Logisch... er schneidet auch bei fast allen Betrachtungen am besten Ab..., kommt aus Deutschland. Warum soll ich mir n Ford spritzen lassen, wenn es auch n Audi sein kann?
Oder anders: wenn ich schon jährlich Beiträge im 5stelligen Bereich abdrücke, dann möchte ich auch bestimmen welche Medizin ich bekomme.
Ajuga
@danny schneider Nein, das stimmt nicht.
Moderna ist wesentlich besser, sowohl bei der erreichbaren Schutzwirkung als auch beim Rückgang des Impfschutzes. (Das liegt vielleicht daran, dass Moderna/Uni Maryland die Grundlagenforschung entscheidend vorangetrieben und *allen* Impfstoffprojekten zugearbeitet haben, d.h. sie wussten als erstes, wie man das Spike modifizieren muss, dass unsere Immunzellen es stark und langanhaltend binden. Denn an diesem *primären* immunologischen Signal - vermittelt über die Stärke der Antigen-Rezeptor-Bindung - hängt alles was danach kommt: sowohl die humorale als auch die zelluläre Immunität. Biontech musste also aus patentrechtlichen Gründen Modifikationen in die Comirnaty-Spikes einbauen, die zwar gut, aber Moderna nicht gut genug waren.).

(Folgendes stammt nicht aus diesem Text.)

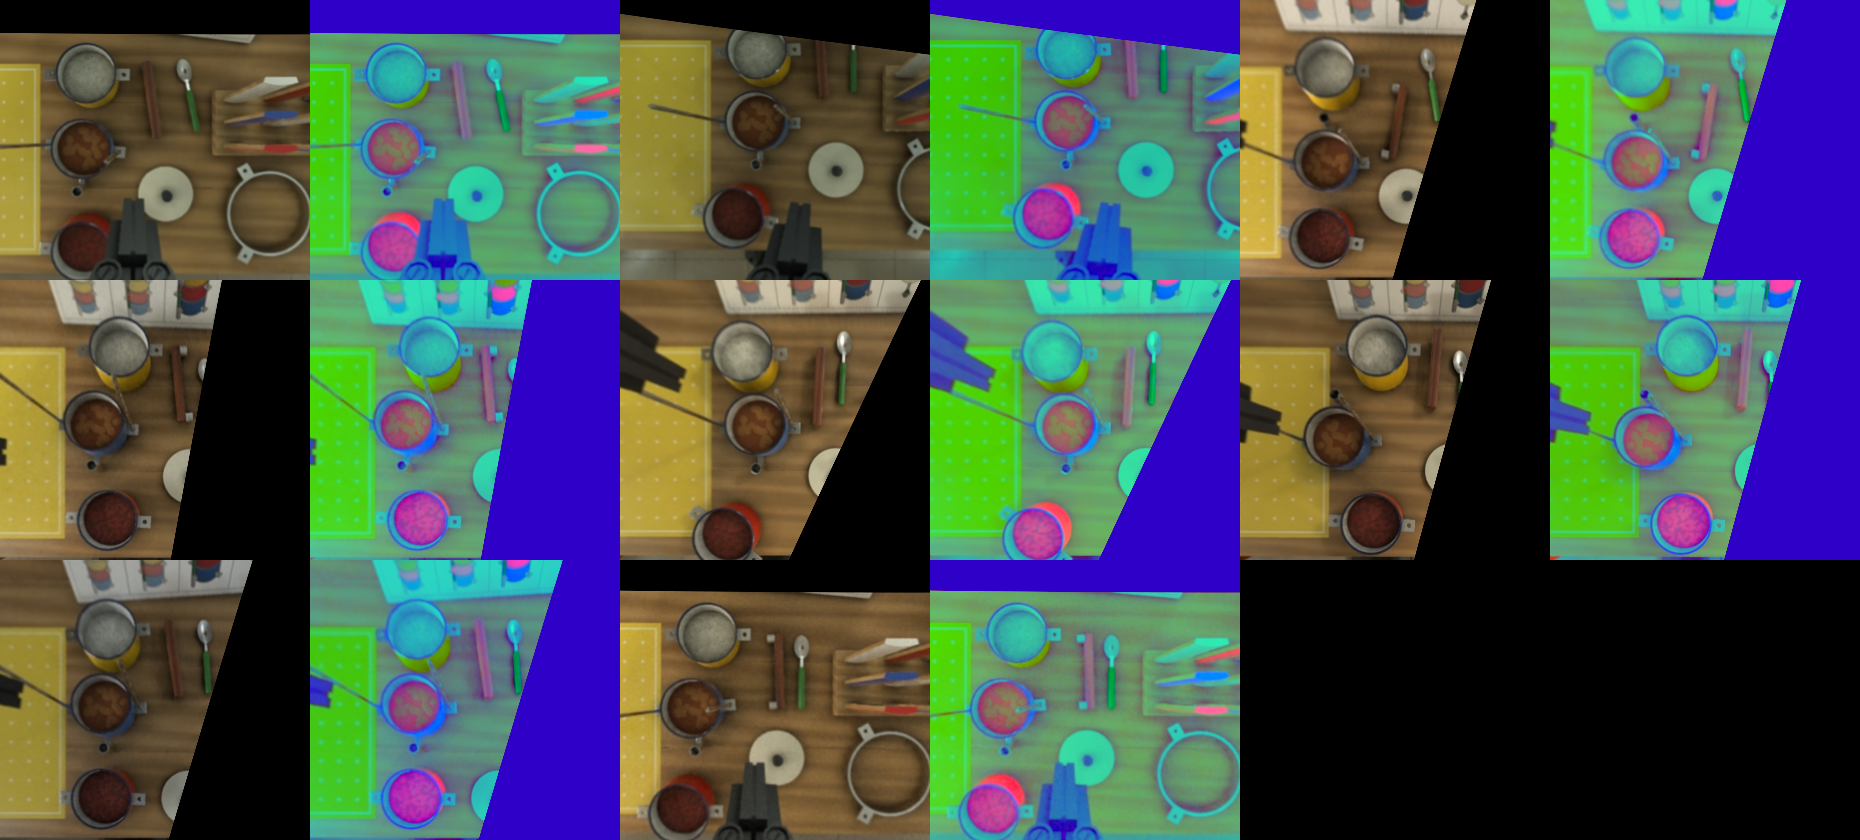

Der Moderna-Impfstoff hat oft etwas stärkere Nebenwrkungen, aber das ist wenig verwunderlich und fällt weinger ins Gewicht als vor allem die langfristige Robustheit des Impfschutzes: Moderna ist der einzige Impfstoff, bei dem 2 Impfungen noch nach über 6 Monaten einen für die allermeisten Situationen verlässlichen Schutz vor Delta bieten. Biontech schafft das nicht; da muss man 4-5 Monate nach der zweitem Impfung auch schon in normalen Situationen (kurzfristige Kontakte drinnen oder Menschenmengen draußen) aufpassen.
Die meisten Impfdurchbrüche in absoluten Zahlen treten bei 2mal Biontech rund 5 Monate nach Zweitimpfung auf. Relativ zur insgesamt verimpften Menge sind sie aber bei J&J am häufigsten. Moderna (egal ob homo- oder heterolog) spielt in bei Impfdurchbrüchen kaum eine Rolle, zumal man selten sicher sagen kann ob Durchbruch oder schlichtes Versagen (unzureichende Antikörperbildung) vorliegt (Gefälschte Moderna-Impfzertifikate dürften so gut wie keine in Umlauf sein).
Die Biontech-Präferenz der Deutschen ist also nichts weiter als ein Fall von "wat de Buer nich kennt, dat frett he nich", gewürzt mit ein wenig Standortnationalismus.
coconutrebel
@danny schneider Fehlt nur noch ein Fußballvergleich!